Io so che tu sai che io so
por Jorge Álvarez Pieroni, el 08/12/2009 a las 10:45 pm
Hace 27 años el multifacético Alberto Sordi escribió, actuó y dirigió una joyita del cine italiano. Il Albertone le dio forma a una comedia dramática que conmovió a la platea. Y cuya trama dio que hablar. Es que Io so che tu sai che io so oYo sé que tu sabes que yo sé, como fue traducida para el mercado hispano descorría el velo que separa, que divide, la realidad conocida e idílica de la cruel realidad.
En el filme el personaje interpretado por Alberto Sordi, es el de un empleado jerárquico de un Banco al que la vida le sonríe. Posición económica buena, poder y una familia ideal es su mundo. Pero por error él descubre la verdad. Todo es una burda fachada. Porque su amada mujer lo engaña; su hija adolescente es una drogadicta que orilla la promiscuidad y que él, aparte de cornudo, tiene los días contados por un cáncer que le ocultaban.
Y usted hasta esta altura dirá ¿qué miércoles tiene que ver con el fútbol esta película? Le pido, le ruego que no se vaya sin leer este texto. Hace unas 48 horas, en la tarde-noche de un día domingo, a Guillermo Lorente le pasó lo mismo que en 1982 le había sucedido a Fabio Bonetti, aquel personaje de Sordi.

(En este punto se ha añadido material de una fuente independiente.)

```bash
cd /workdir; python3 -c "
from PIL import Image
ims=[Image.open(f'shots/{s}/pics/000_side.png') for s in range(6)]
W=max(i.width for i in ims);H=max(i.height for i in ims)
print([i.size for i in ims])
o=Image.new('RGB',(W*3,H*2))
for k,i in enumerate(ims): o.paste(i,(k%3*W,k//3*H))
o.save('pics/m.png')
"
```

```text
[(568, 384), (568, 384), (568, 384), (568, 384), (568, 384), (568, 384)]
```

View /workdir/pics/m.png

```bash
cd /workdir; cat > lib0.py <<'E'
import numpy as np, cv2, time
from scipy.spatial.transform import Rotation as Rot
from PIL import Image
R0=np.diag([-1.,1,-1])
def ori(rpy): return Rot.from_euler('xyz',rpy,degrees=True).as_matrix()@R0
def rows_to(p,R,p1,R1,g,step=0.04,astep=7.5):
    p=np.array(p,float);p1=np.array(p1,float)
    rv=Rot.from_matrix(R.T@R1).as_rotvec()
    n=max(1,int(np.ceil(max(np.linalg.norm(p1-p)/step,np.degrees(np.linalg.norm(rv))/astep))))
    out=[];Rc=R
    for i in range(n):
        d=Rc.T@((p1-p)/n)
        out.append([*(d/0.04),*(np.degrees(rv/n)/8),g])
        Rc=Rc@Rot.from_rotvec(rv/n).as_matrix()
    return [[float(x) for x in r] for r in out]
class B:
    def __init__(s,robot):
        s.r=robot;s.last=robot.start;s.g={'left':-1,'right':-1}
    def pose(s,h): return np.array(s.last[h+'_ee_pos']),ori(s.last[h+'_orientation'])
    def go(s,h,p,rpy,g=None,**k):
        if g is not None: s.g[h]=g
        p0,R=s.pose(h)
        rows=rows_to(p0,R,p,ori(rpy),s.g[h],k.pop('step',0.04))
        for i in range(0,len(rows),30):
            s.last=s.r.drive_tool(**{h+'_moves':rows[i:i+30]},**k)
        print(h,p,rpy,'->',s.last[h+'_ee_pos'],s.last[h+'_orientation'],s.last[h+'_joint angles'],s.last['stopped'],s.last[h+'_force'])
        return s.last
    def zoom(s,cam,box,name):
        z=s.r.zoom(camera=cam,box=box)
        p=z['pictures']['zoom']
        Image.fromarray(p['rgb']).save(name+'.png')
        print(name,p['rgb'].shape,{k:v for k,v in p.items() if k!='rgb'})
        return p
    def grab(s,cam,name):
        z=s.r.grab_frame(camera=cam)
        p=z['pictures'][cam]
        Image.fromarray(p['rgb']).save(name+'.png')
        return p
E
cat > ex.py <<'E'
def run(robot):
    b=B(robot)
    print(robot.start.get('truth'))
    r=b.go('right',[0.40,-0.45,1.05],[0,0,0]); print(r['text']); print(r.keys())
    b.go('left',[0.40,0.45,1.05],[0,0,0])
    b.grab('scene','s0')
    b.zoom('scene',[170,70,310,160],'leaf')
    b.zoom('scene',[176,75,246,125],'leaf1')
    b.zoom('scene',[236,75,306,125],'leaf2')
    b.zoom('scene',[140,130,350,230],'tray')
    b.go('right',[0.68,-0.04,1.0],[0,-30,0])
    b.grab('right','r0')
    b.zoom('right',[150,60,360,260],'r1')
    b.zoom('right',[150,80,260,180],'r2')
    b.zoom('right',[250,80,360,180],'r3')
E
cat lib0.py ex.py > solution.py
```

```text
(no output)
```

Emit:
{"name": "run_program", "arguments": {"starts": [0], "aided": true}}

En una hora el presidente de Newell´s descubrió varias cosas que lo devastaron. Ante unas 40.000 personas se le reveló lo peor. Por ejemplo, que un partido de fútbol no necesariamente dura 90 minutos. Imagino su sorpresa al descubrir que el segundo episodio disputado en el Coloso del Parque duraría, según la prensa, la mitad del tiempo regular.
Y lo peor estaba todavía por suceder: su equipo preso del desconcierto, como quien descubre la infidelidad de su mujer, caería derrotado, humillado por un rival que ese día emboscó, atacó y mató al fútbol con la anuencia del réferi. Pero reivindicó al teatro, con actuaciones inolvidables de varios de sus integrantes. Los calambres, tirones, desgarros, síncopes, infartos y cólicos renales afectaron a una buena parte de la plantilla haciendo las delicias de un puñado de hinchas que se trasladaron desde Buenos Aires.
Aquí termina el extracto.